China’s Pork Crisis Risks Sending Inflation to 4% by Next Year

(Bloomberg) --

China's monthly consumer inflation could hit 4% by early 2020 on the back of surging pork prices, complicating the central bank's efforts to support the economy further, economists said.

The consumer price index rose 3% in September from a year earlier, hitting the government's inflation target for 2019. The pressure for prices to go up continues to mount though, as the number of breeding sows continues to shrink sharply, according to economists at China International Capital Corp. and Lianxun Securities Co.

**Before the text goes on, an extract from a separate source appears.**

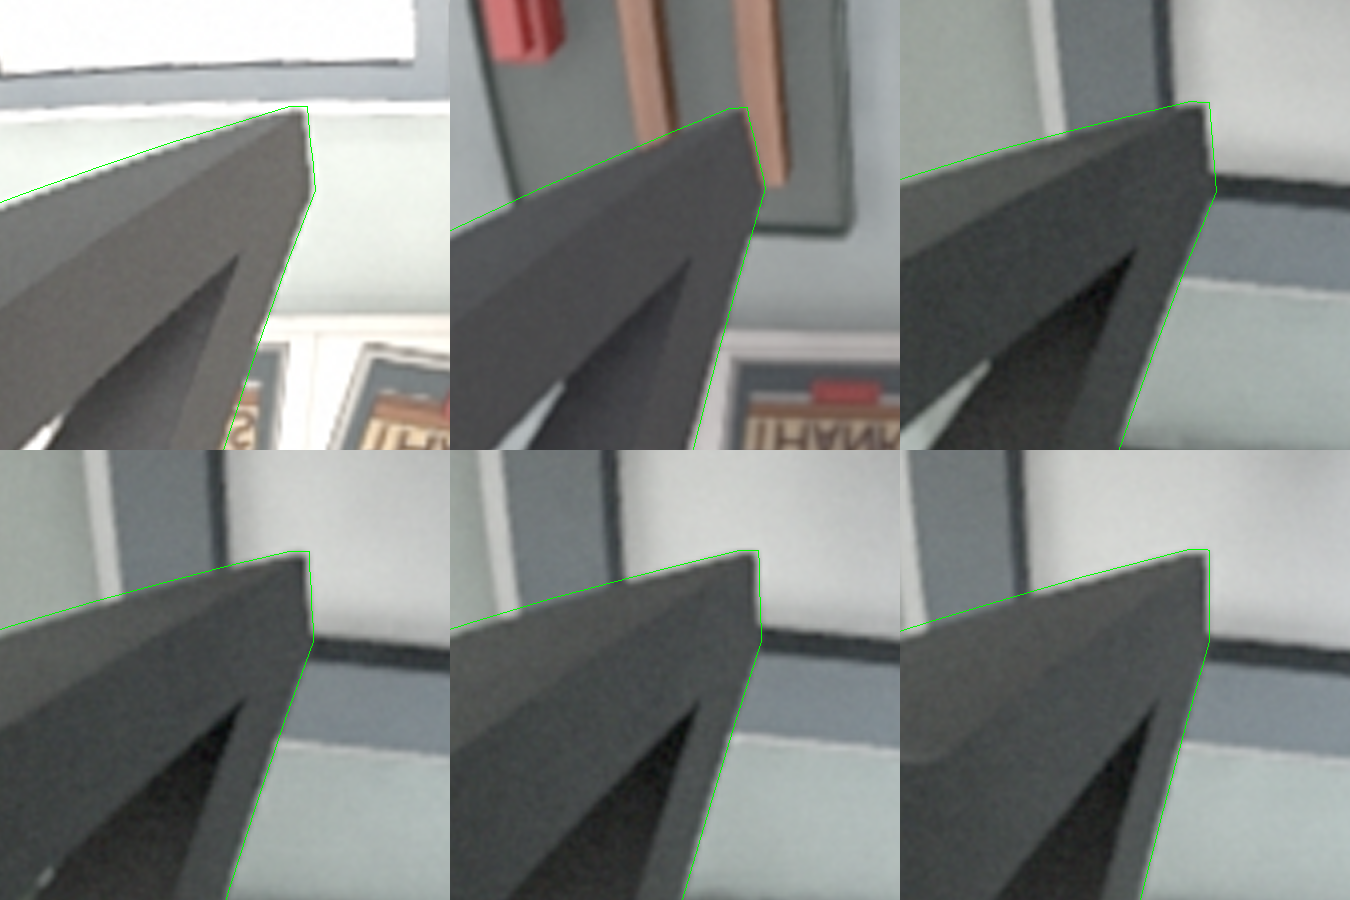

Headline inflation is therefore likely to hit 4% in December or January 2020 due to a low base, they said. The last time China had CPI rising 4% or above was in 2012. Economists surveyed by Bloomberg see average CPI inflation at 2.4% in 2020.

China had about 19 million sows in stock at the end of last month, compared with a five-year average of 34 million, according to data from Shanghai JC Intelligence Co., a consultancy firm specialized in agricultural commodities.

“It is too early to pinpoint the likely ‘peak' for this round of pork price inflation,” Eva Yi, senior economist at CICC, wrote in a note. “Higher than expected inflation may become one of the impediments to sizable outright easing in the near term,” and there may be more room for fiscal easing compared with outright monetary loosening, she said.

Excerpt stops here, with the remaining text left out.